The rokudou-tei garden was built in 1967 by katou-zouen.  It expresses the rokudou of buddhism, the circulation of human life through 6 worlds: tenkai (heaven), ningen-kai (earth), shura no sekai (anger), chikshou-kai (slavery), gaki-kai (hunger), and jigoku-kai (hell).  Fragility of the human heart is the theme.

Nanzenin garden is said to be designed by the emperor Kameyama himself.  It is a typical chisen-kaiyuu-shiki style, a pond strolling garden.  The garden is constructed of 2 ponds and a mountain slope.  The upper pond is sogan-ike, shaped liked a dragon.  The lower pond, shinji-ike, has islands in the form of the kanji kokoro, or heart.  Materials used were gathered from across the country: the cherry trees from yoshino, the maples from tatsuta, and the reeds from namba.  The emperor is buried in the rear of the scene.

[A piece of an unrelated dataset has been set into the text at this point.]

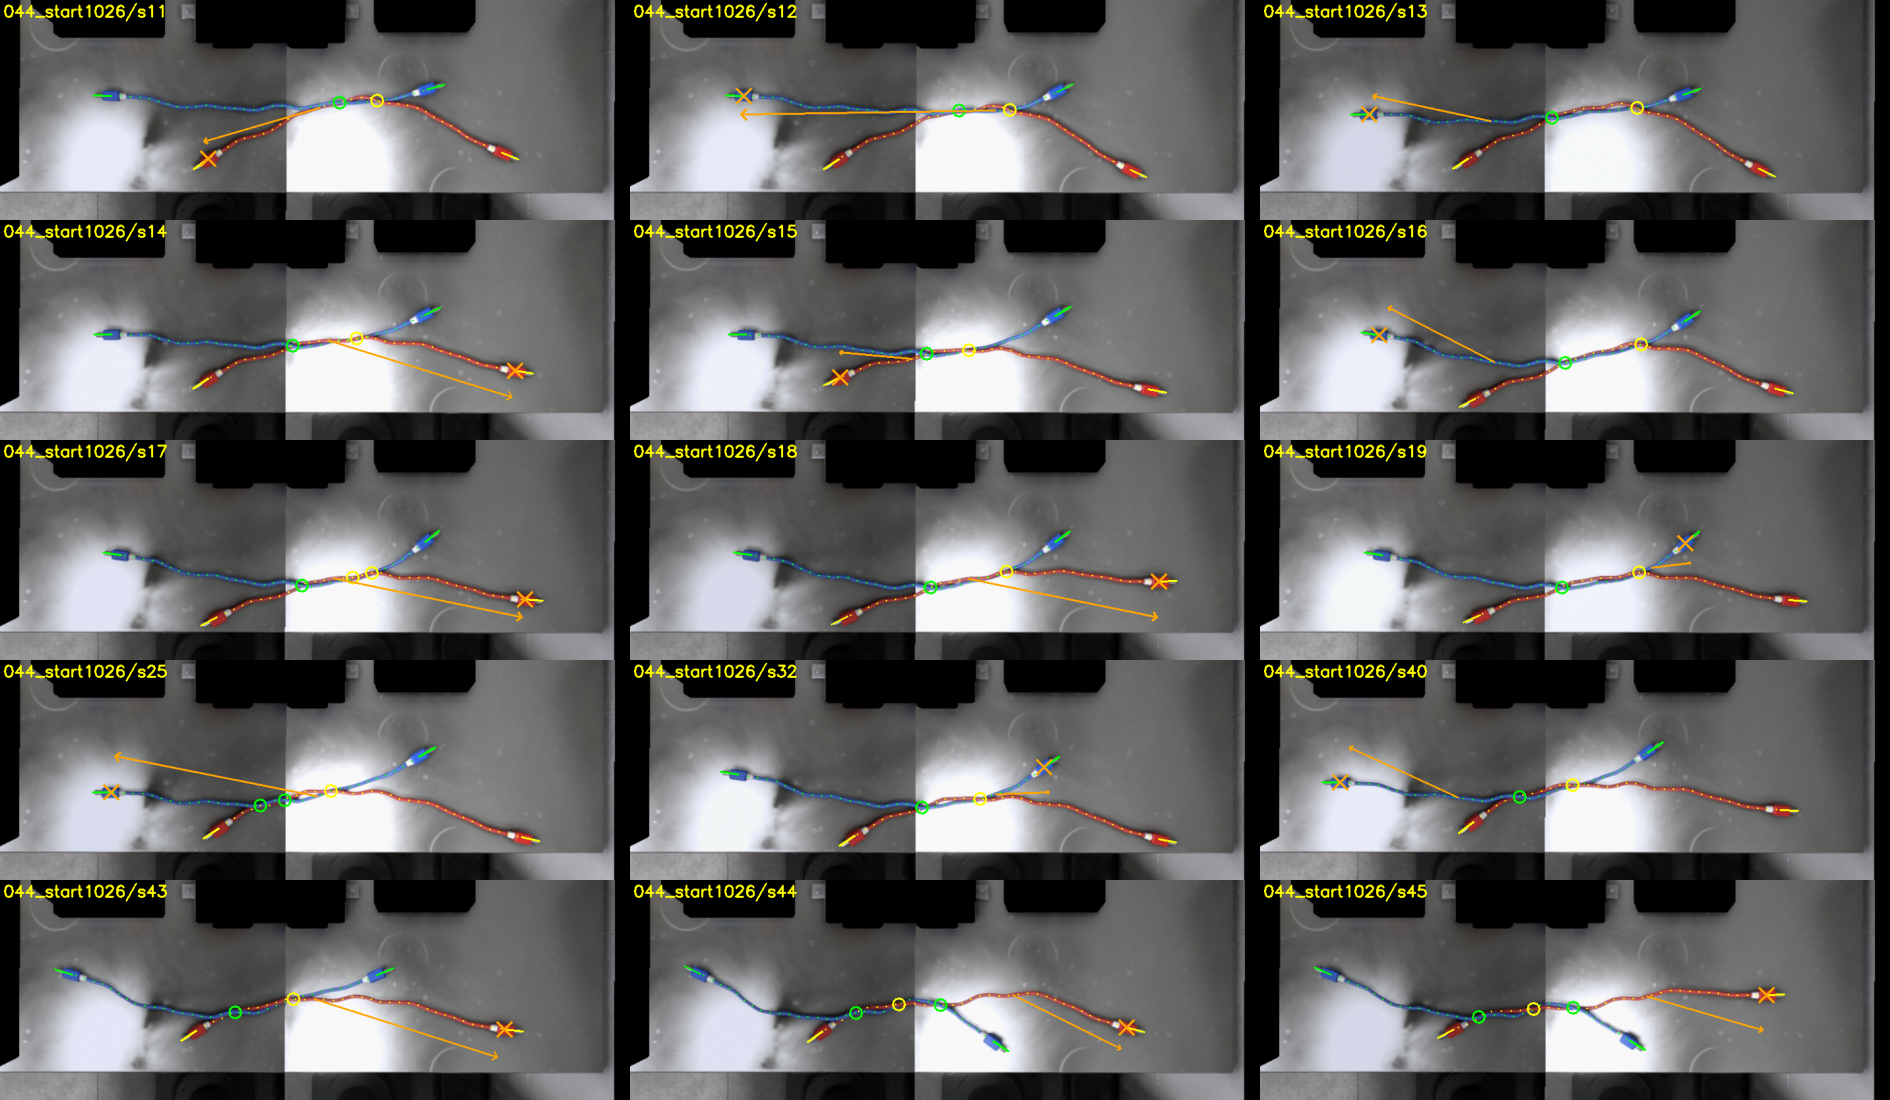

The shukouen garden was designed in the late 19th century by the tea master, Yabunouchi.  The curves of the streams are combined with beautiful maples whose branches naturally associate with these scenes.  The traditional roji stone arrangements produce tranquility.


in spring maples and azaleas are pruned.  Pines may also be pruned, but usually the evergreen maintenance is undertaken in summer.  Pine trees are hand picked in autumn, leaving between 10 and 15 needles on each branch.  This technique is known as ha-mushiri.  Eda oroshi is the term given to the removal of dead branches during the winter of pine trees, cedars, and cypresses, simulating the natural pruning from the mountain winds. Kangoe is the term for the feeding of trees, and this takes the form of a winter mulch, particularly important for the flowering trees.

Mosses can be trimmed in the spring if the growth is too vigorous, and weeded or cut moss can be transplanted to where it is required.  There are many types of moss cultivated in Japan.  The main types in and around Nanzen ji are sugi goke, hosoba shiraga goke (narrow leaf white haired), manjuu goke , kobano chouchin goke (small leafed lantern moss, and hinoki goke (cypress moss).  These have associations which work harmoniously.  The knowledge of natural associations and man made associations, and the horticultural skills invested in the nurturing of moss are very specialist.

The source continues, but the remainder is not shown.